The lesson he draws from this is that Israel needs to maintain a military presence in the West Bank for “a very long time.”
Netanyahu has a long history of advocating U.S. intervention in Iraq.
On Sept. 12, 2002, Netanyahu spoke for two hours to the U.S. House of Representatives Oversight Committee in favor of U.S. military action in Iraq. He did not hedge. In his opening remarks, having just referred to Israel’s 1981 attack on Saddam Hussein’s nuclear reactor, he said:
Today the United States must destroy the same regime because a nuclear-armed Saddam will place our entire world at risk.
At the time, Netanyahu represented only himself (although in November of the same year he would join the government as foreign minister). And his recommendations apparently directly contradicted the advice Prime Minister Ariel Sharon was giving President George W. Bush. Sharon reportedly told Bush that if he was to invade Iraq, he should get in and leave post haste lest he mire the United States in the region.

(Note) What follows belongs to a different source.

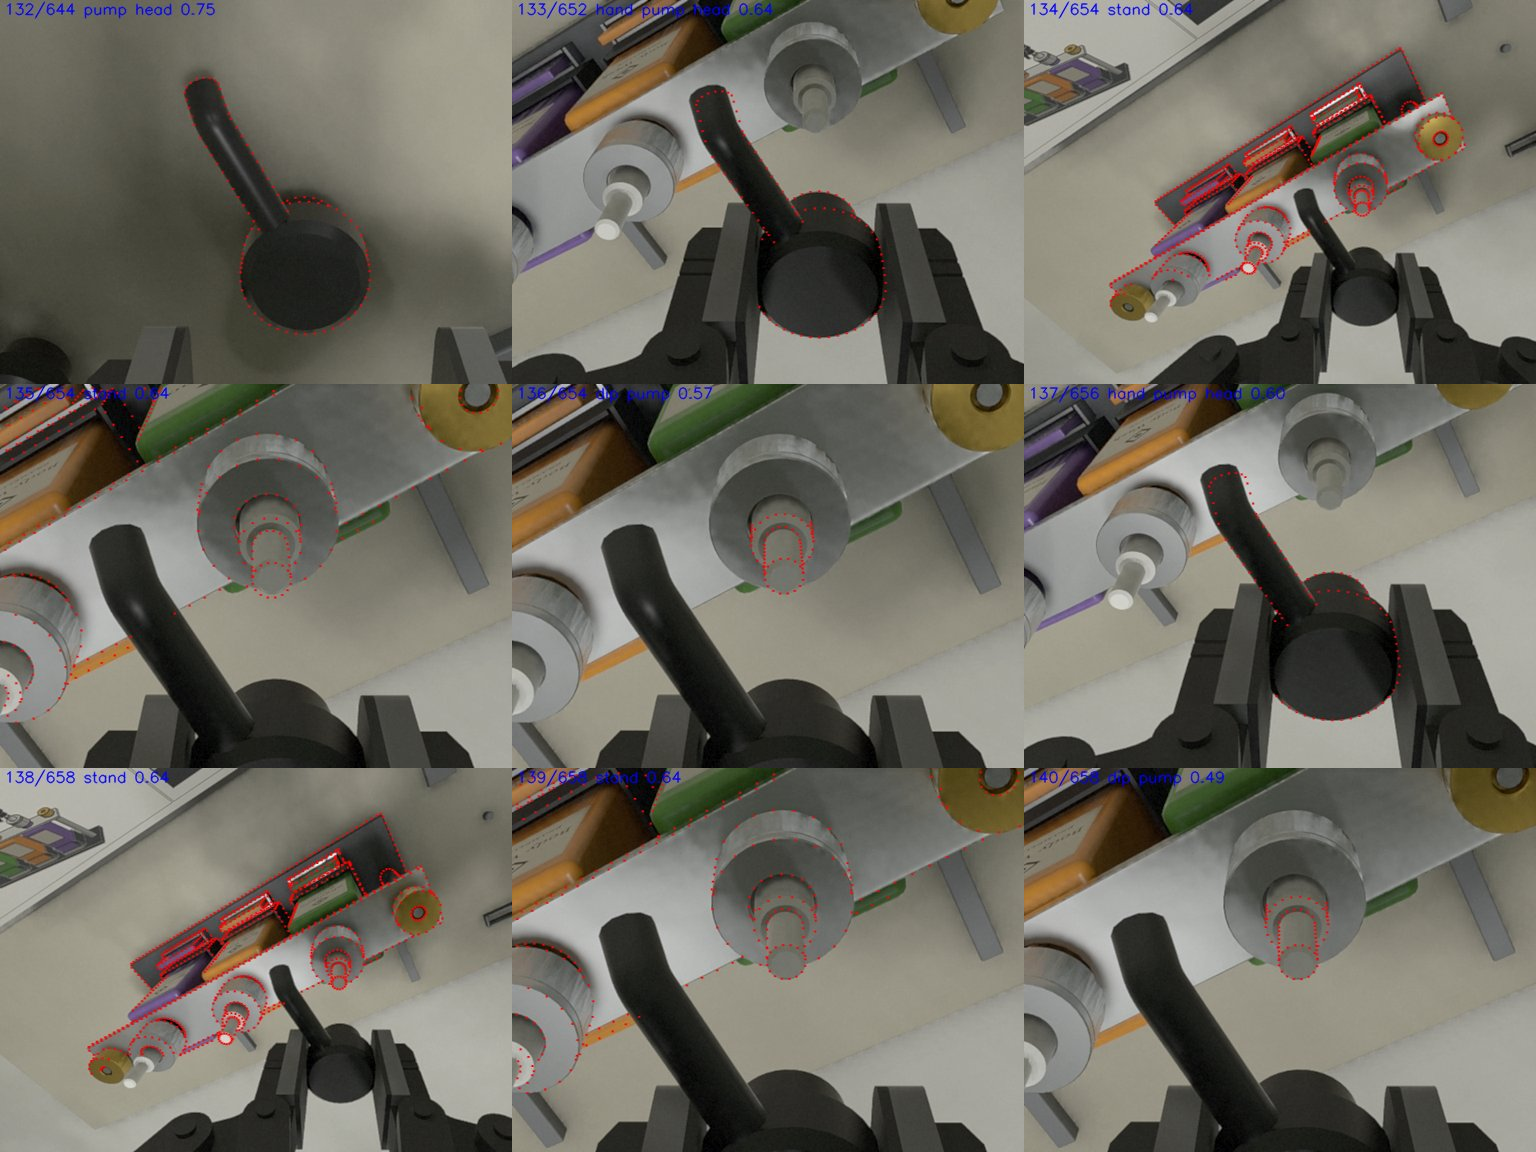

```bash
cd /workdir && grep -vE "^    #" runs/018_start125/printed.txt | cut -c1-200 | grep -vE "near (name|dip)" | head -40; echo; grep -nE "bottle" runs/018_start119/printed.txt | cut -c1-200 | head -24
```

Netanyahu recommended a long-term commitment. Asked by Rep. Connie Morella (R-Md.) whether an extended U.S. presence could contain sectarian fallout from regime change, he said:
If the U.S. goes in merely throws out Saddam and walks away I think it will miss an important opportunity and this is the great opportunity that would be afforded to the Middle East, to the prospects of peace and development, the Iraqi people themselves and others. That is if the United States after the ouster of Saddam seeks to advance a democratized Iraq, couples those political goals with an economic package to rebuild the infrastructure of Iraq, to advance it.
Netanyahu often notes his predictions that have borne out; he did so at the 2002 hearing, suggesting that his past writings on terrorism were vindicated by the Sept. 11 2001 terrorist attacks. And he did so again on Sunday in a speech in Hebrew at the Institute for National Security Studies (an English simultaneous translation is here). His topic was the devolution of the Arab Spring.
I must tell you that from the start of the Arab Spring I was among those who were skeptical, to put it mildly, regarding the victory of liberalism. I was called all kinds of names — that I have an archaic worldview, that I don’t perceive the new Middle East coming alive before our eyes, etc.
He goes on to say that Western abandonment of military investments in the Middle East reaps chaos, and this underscores his broader argument for a long-term Israeli West Bank military presence:
Time after time, it’s been proven that after Western forces leave, it’s impossible to rely on local forces trained by the West to stop Islamists. That was the case with the Lebanese army against Hezbollah after Israel left Lebanon, that’s what happened in the Gaza Strip after the Palestinian Authority was routed by Hamas after we left, and this is what’s happening now in Iraq after the withdrawal of American forces.
Interestingly, Netanyahu’s address highlights his differences with the Obama administration on both Iraq and the West Bank. President Obama has made no apologies for pulling out of Iraq. For Obama, the costs of staying in Iraq outweighed the risks of withdrawal — while Netanyahu seems to suggest the reverse is true. Similarly, Obama emphasizes the danger to Israel’s future in holding onto the West Bank, while Netanyahu emphasizes the danger of not maintaining a military presence there.